Are there any references or standards that dictate the color coding of the zones of a Shewhart style control chart. We use green in +/- 2 sigma range, yellow between 2 and 3 sigma and red beyond 3 sigma. I am hearing that using green, yellow and red is not good because of other connections (like a traffic light) we have to those colors in society. Will you please reference your response? Thanks
I don't know if there are standards, but the red/yellow/green sounds like a good first try ("warning"/"caution"/"okay") precisely because of traffic lights. As long as that's what you are actually trying to convey.
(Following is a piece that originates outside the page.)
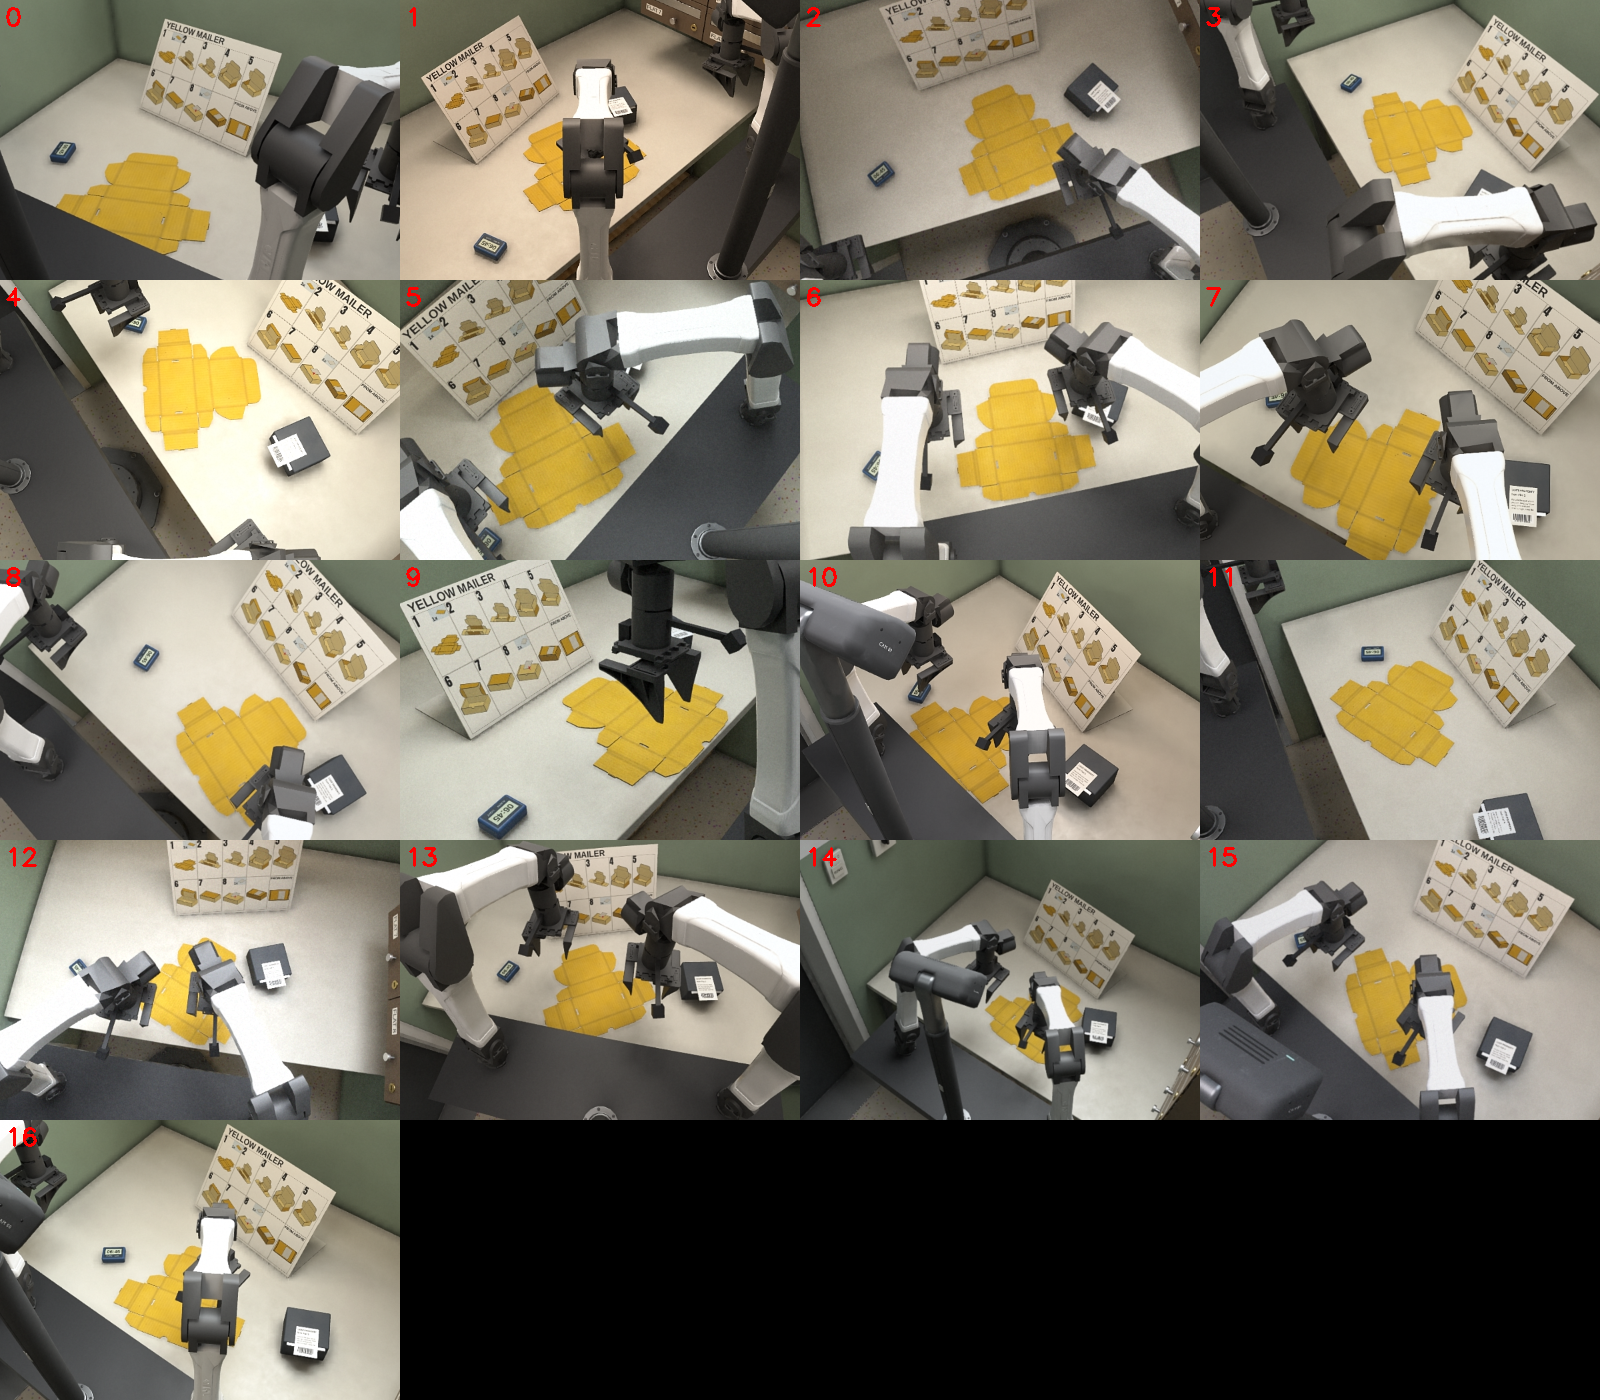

However, the red-green colorblindness issue is a problem.
If you're using R, there is a package called qcc which does Shewhart graphing and I assume they've done some amount of research as to what is the norm. (They appear to use red points to highlight potential outliers.)
You could use colors and shapes: maybe circles for green, triangles for yellow, x's for red, or maybe dots for green, circles for yellow, and circles with x's for red. You could do this with color and shape, or just shape.
You could also use background shading: for example, shade the background of the graph so that it is a solid mid-gray inside of +/- 2 sigma, then a light gray from 2-3 sigma, and white beyond that. Plot black marks on this and contrast will make your point: black on gray stands out less than black on white, so normal data stands out less.